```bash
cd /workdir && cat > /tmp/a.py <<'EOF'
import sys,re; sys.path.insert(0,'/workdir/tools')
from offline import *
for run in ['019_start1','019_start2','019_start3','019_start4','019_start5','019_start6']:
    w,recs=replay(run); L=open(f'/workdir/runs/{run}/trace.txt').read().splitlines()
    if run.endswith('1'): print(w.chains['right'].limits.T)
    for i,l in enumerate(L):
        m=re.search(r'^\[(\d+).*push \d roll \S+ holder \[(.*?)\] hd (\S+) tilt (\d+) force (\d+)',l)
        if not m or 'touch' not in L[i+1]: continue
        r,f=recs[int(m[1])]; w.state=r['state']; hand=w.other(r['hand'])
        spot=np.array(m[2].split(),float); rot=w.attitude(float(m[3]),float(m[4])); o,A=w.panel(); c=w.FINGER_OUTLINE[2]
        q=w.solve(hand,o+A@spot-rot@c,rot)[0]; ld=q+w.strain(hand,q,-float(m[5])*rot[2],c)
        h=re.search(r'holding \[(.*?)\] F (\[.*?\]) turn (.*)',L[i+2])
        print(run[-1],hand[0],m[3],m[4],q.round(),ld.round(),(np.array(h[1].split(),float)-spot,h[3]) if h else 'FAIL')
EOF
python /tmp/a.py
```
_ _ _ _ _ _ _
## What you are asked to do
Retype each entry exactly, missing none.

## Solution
```bash
cd /workdir && cat > /tmp/a.py <<'EOF'
import sys,re; sys.path.insert(0,'/workdir/tools')
from offline import *
for run in ['019_start1','019_start2','019_start3','019_start4','019_start5','019_start6']:
    w,recs=replay(run); L=open(f'/workdir/runs/{run}/trace.txt').read().splitlines()
    if run.endswith('1'): print(w.chains['right'].limits.T)
    for i,l in enumerate(L):
        m=re.search(r'^\[(\d+).*push \d roll \S+ holder \[(.*?)\] hd (\S+) tilt (\d+) force (\d+)',l)
        if not m or 'touch' not in L[i+1]: continue
        r,f=recs[int(m[1])]; w.state=r['state']; hand=w.other(r['hand'])
        spot=np.array(m[2].split(),float); rot=w.attitude(float(m[3]),float(m[4])); o,A=w.panel(); c=w.FINGER_OUTLINE[2]
        q=w.solve(hand,o+A@spot-rot@c,rot)[0]; ld=q+w.strain(hand,q,-float(m[5])*rot[2],c)
        h=re.search(r'holding \[(.*?)\] F (\[.*?\]) turn (.*)',L[i+2])
        print(run[-1],hand[0],m[3],m[4],q.round(),ld.round(),(np.array(h[1].split(),float)-spot,h[3]) if h else 'FAIL')
EOF
python /tmp/a.py
```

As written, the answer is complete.